После я ещё долго обмозговывал нашу беседу с Колей — Генкино будущее беспокоило. Не хотелось, чтобы он угодил в страшную колонию, где бывшие воры и грабители, перевоспитанные в «сук», измесили бы бедного пацанишку дубинками до полусмерти, покалечили на всю жизнь или совсем лишили её.[456]
Мне же всё-таки удалось преодолеть ту невидимую черту, что теперь разделяла меня с семьёй после ухода из дома. Смирился. Лишь мысли о страданиях мамы, о беспросветном её существовании ради сладкой жизни отца да забот о Стаське иногда всерьёз беспокоили меня. Но ведь она сама согласилась на такую жизнь. Хоть я-то теперь не отягощаю «заведённую, как белкино колесо» её домашнюю каторгу.
Чего опасаюсь по-настоящему, так неожиданного её прихода на завод: не хотел, очень не хотел, чтобы она всё увидела своими глазами, — как мы живём. Да ещё если с воспетом затеет разговор по душам… И мне позор на весь отряд: мамкин сынок! Припёрлась с «ревизией»…

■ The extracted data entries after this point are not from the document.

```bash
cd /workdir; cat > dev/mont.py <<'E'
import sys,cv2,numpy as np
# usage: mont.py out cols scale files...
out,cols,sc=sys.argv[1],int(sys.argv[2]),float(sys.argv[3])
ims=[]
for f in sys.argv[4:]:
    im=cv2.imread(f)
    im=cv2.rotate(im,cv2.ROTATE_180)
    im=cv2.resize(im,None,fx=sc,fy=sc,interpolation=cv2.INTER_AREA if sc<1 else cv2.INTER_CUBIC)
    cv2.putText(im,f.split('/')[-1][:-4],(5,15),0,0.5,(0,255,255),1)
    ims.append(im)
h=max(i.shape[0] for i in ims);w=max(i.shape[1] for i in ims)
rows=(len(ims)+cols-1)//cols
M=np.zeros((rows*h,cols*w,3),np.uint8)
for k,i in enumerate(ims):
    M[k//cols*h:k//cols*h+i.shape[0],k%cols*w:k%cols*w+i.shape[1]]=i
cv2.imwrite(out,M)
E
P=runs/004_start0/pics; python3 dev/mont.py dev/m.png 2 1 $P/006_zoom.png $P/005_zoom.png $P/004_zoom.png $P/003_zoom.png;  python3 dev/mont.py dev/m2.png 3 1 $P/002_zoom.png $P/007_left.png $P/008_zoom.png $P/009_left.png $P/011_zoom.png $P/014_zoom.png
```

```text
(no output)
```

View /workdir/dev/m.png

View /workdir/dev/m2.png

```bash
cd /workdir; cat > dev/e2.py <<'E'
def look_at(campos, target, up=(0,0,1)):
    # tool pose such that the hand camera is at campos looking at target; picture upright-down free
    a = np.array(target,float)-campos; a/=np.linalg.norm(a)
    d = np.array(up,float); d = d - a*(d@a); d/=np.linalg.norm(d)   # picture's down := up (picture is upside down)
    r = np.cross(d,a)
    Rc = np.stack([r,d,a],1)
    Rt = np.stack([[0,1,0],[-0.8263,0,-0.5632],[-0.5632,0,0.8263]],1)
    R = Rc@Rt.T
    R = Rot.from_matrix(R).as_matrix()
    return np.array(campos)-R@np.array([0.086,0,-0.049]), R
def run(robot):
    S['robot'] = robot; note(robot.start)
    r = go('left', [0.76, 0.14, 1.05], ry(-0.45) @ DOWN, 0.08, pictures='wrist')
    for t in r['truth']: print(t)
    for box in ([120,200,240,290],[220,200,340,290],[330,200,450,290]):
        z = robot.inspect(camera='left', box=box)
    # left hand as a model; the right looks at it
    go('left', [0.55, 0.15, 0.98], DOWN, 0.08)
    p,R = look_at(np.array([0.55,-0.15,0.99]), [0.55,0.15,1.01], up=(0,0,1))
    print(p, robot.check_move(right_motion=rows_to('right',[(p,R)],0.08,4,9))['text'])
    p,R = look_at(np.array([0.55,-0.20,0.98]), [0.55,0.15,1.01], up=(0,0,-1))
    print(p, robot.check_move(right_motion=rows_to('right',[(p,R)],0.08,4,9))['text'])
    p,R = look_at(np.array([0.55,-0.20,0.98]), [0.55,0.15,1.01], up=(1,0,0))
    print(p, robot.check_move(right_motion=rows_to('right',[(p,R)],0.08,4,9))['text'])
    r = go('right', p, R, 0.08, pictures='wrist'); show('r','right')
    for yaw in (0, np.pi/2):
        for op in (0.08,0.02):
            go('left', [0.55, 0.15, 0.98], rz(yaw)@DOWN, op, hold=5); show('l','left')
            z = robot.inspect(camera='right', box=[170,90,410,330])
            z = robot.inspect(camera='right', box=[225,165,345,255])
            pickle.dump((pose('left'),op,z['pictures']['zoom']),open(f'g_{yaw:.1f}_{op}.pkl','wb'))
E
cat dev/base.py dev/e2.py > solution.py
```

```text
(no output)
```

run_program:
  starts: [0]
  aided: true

Поэтому я старался вести себя так, чтобы почаще получать увольнительные. Но от посещения родного дома не испытывал того удовлетворения и восторга, как в детстве. Хотя Голубая звезда, висящая над ним, ещё волновала, ввергая в какое-то иное состояние — отстранённости.
…Вот и сегодня всё неизменно в нашей квартире. Вещи и предметы, как прежде, находятся неизменно на своих местах. Всё, вроде, как раньше, но чувствую — не то. Всё — не то. Даже настенные часы тикают иначе: ход их убыстрился. И говорить не о чем, даже со Славкой, лишь о школьных и уличных делах. Которые меня, честно признаться, мало интересуют. Беседу веду «для блезира» (не всерьёз).